MICHEL MARTIN: We are going to continue our conversations about the deficit now with the former chair of the Republican National Committee, Michael Steele. He recently penned his first article for the online publication The Root. It's titled "America, We Need to Talk About the Deficit." In that piece he says that the quote, wailing and gnashing of teeth by establishment types on both sides of the aisle is dishonest when it comes to spending, taxes and debt, because he says that both are doing little to actually address America's fiscal health and unemployment issues. And Michael Steele is with us on the line now from his home office in Maryland. Thanks so much for joining us once again.

MICHAEL STEELE: Oh, it's a pleasure to be back with you, Michel.

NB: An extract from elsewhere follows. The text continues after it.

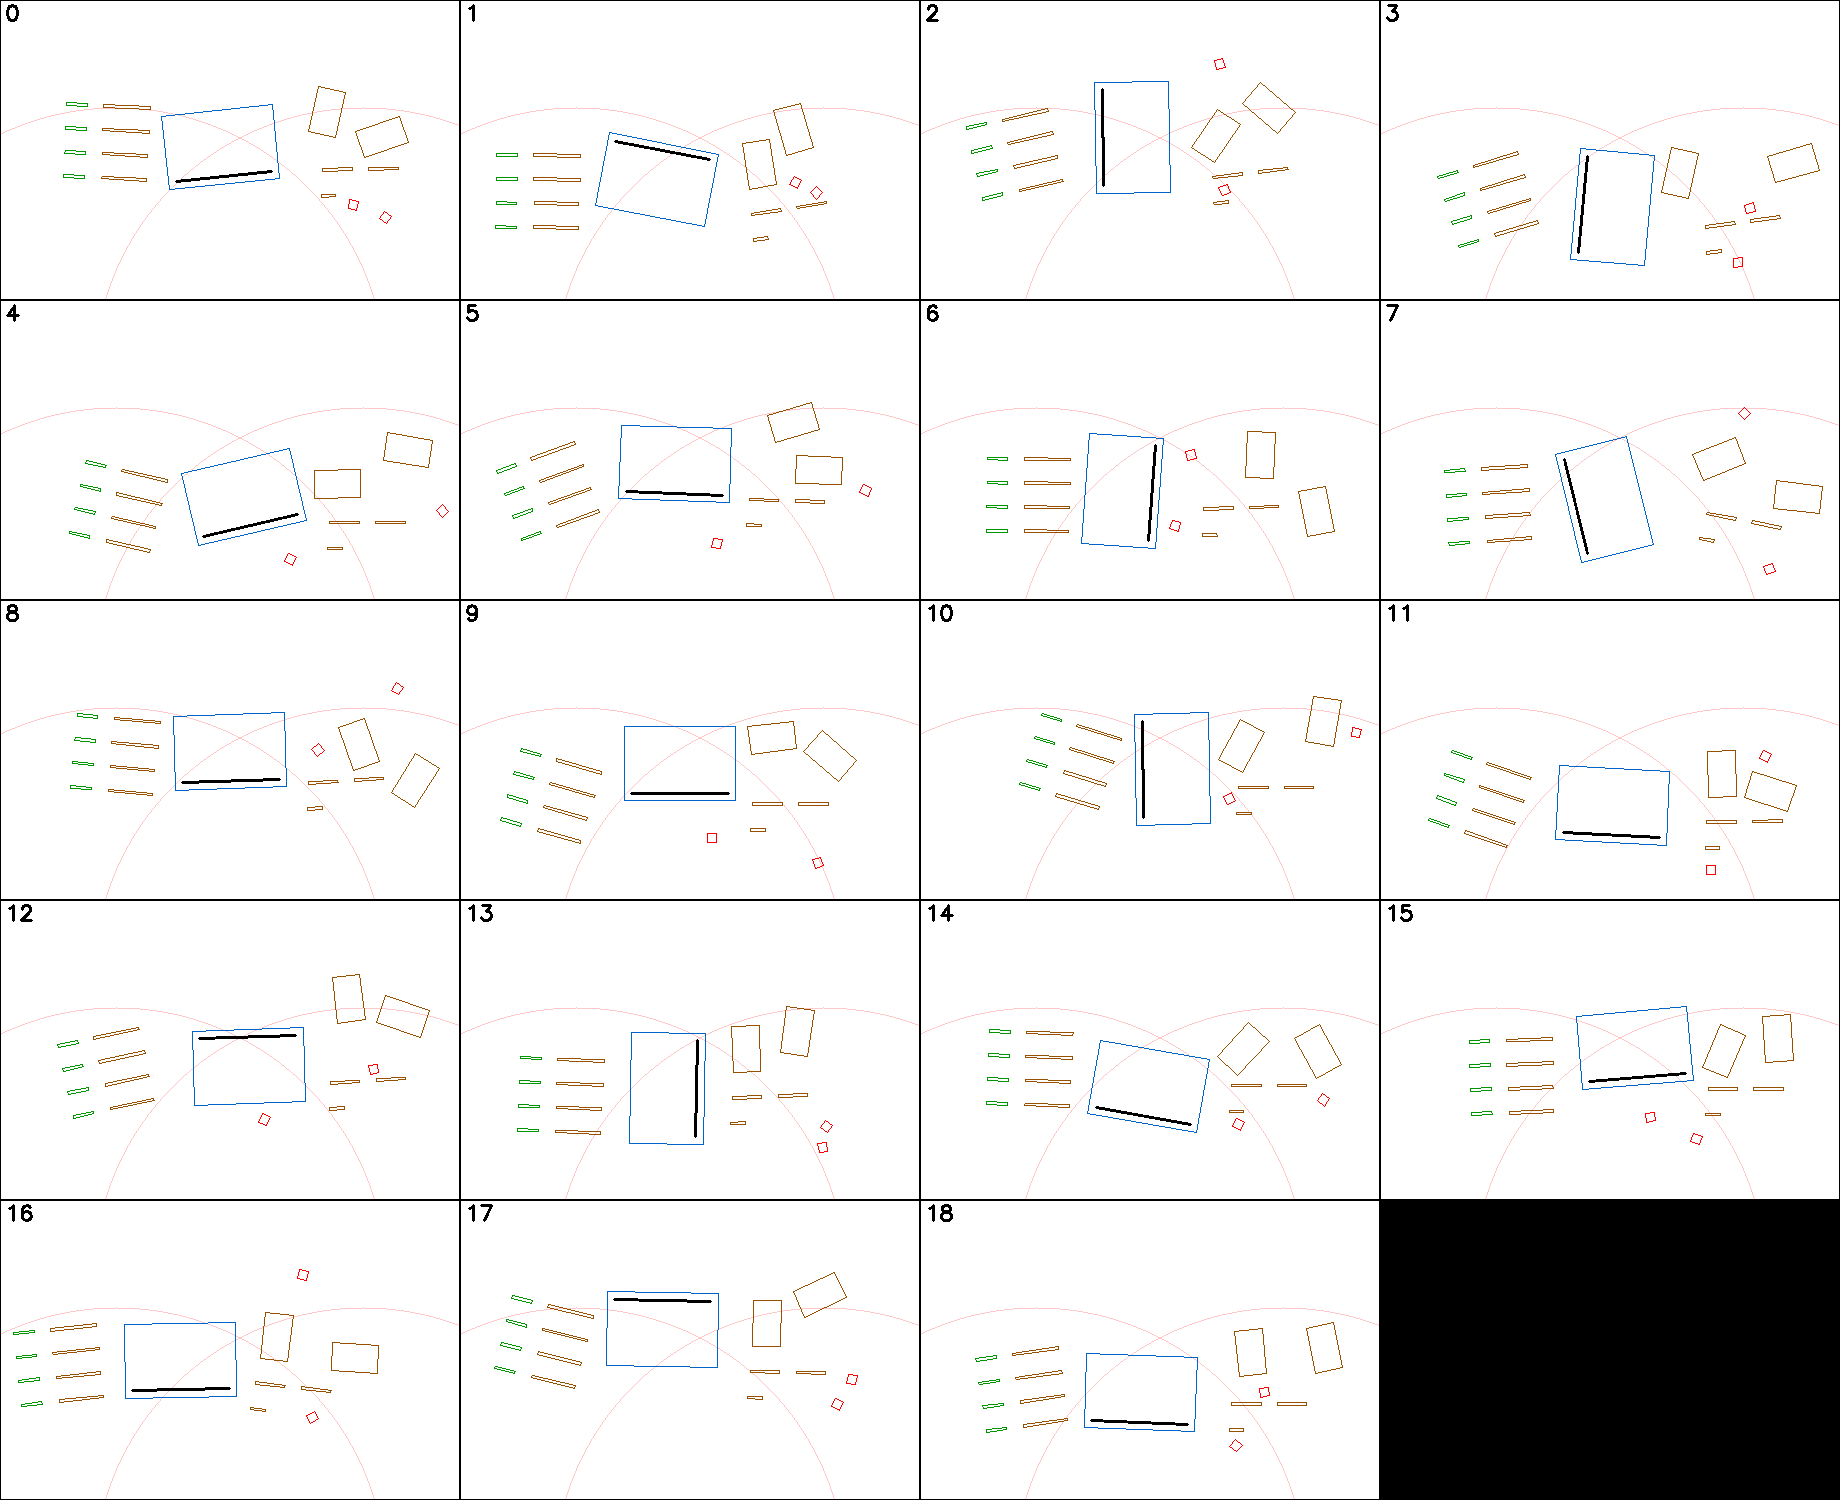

MARTIN: First of all, I wanted to ask, though, just about the tone of the piece. You're pretty critical, as you said, of establishment types, saying that they're really not actually doing anything. But in the past year, you know, there have been a number of high-level bipartisan commissions that have at least brought the issue forward. There are working groups in each house that are working on this issue. Are people really doing nothing?

STEELE: Well, let's see. It's great to have a meeting. How many meetings have we had on the deficit and the debt and budget issues over the last 30 years or 10 years - or five minutes? I mean, the reality remains that having a meeting is not the same as getting it done. The president's own debt commission was largely ignored by the president himself. And when that report first came out, he has not talked about it. He has not embraced it. And even since, the deficit commission has been sort of struggling to get attention in what they're proposing.

STEELE: And that is not just a common-sense solution to dealing with these problems, but an honest one in which you put everything on the table - from defense to entitlements to, you know, whatever is out there that we're spending money on - to really assess critically whether or not they have the same market value that's going to allow the American economy to grow into the future.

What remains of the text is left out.